I graduated cum laude with a master’s degree in Computer Science Engineering for Intelligent Systems at University of Palermo, Italy, presenting a Thesis in Robotics on Design and Implementation of Modules for the Extraction of Biometric Parameters in an Augmented BCI Framework. Previously graduated with the grade of 110/110 with a degree in Computer Science Engineering, presenting a Thesis in Artificial Intelligence / Latent Semantic Analysis on an Intelligent Interrogation System on official documents of the European Parliament.
Besides Artificial Intelligence, Machine Learning and Robotics, I am also interested in Human-Robot Interaction, Cognitive Robotics, Image processing, 3D Computer Graphics, Mechatronics, Cybernetics, Bionics, Neuroprosthetics, Mathematics, Physics, Cryptography, Algorithms, Networks, Autonomous Vehicles. During the course of the academic studies I have learned to program in different programming languages, including C, C++, Java, Python, LISP, Matlab. Past experiences also on Basic, QuickBasic, VisualBasic and specific languages such as SQL, Gams, Prolog, S-Golog, UML, XML, AIML, Assembly.
I am interested in learning about Japan, the Japanese language, culture, lifestyle and job opportunities. I am especially interested in doing academic and industrial research in Japan, mainly on Artificial Intelligence and Robotics.
Resume available at https://goo.gl/fhVEMC
I am interested in growing professionally in the areas of AI related to ML/DL, and Robotics. More in general, I have always been interested in the interaction between humans and machines, whether that would be interacting with a software or a physical robotic agent, IoT or environment sensing, self driving cars, or medical domain, with the desired objective of general AI for a smarter society of the future. I like to do research, learn, experiment and work on innovative concepts and solutions.

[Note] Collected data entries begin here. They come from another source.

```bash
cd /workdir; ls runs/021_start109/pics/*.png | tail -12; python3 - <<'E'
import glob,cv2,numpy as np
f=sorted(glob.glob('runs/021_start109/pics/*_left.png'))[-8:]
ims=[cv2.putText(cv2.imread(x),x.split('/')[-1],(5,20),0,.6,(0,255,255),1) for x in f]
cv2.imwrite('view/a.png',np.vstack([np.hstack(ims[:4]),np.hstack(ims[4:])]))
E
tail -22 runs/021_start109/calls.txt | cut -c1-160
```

The UniPA BCI Framework is an augmented framework based on the P300 paradigm and allows a user to select individual actions to be performed by a robot or, in the more classic configuration, to spell a sequence of symbols. The framework takes advantage of additional developed modules, which perform the acquisition of eye gaze coordinates and biometric signals. The use of such modules allows to achieve a combined response which does not only take in account the response of a traditional BCI system based on the P300 paradigm, but it also considers useful information, such as the user visual focus and her level of engagement with the system, providing a more robust and effective global response.
DicomReader is a simple Java DICOM files reader and it has been developed as part of the Volumetric Bias Correction paperwork. DicomReader handles headers as well as images contained in the Dicom files: Data (headers and pixel-value images) is saved into ascii plain text files; A pgm version of the image files is provided as an option for the user.
LSA-Bot is a new, powerful kind of Chat-bot focused on Latent Semantic Analysis. Using LSA it is possible to relate words to their vectorial representation, permitting to realize an intelligent chat-bot that can understand human language and can answer to natural language questions as well.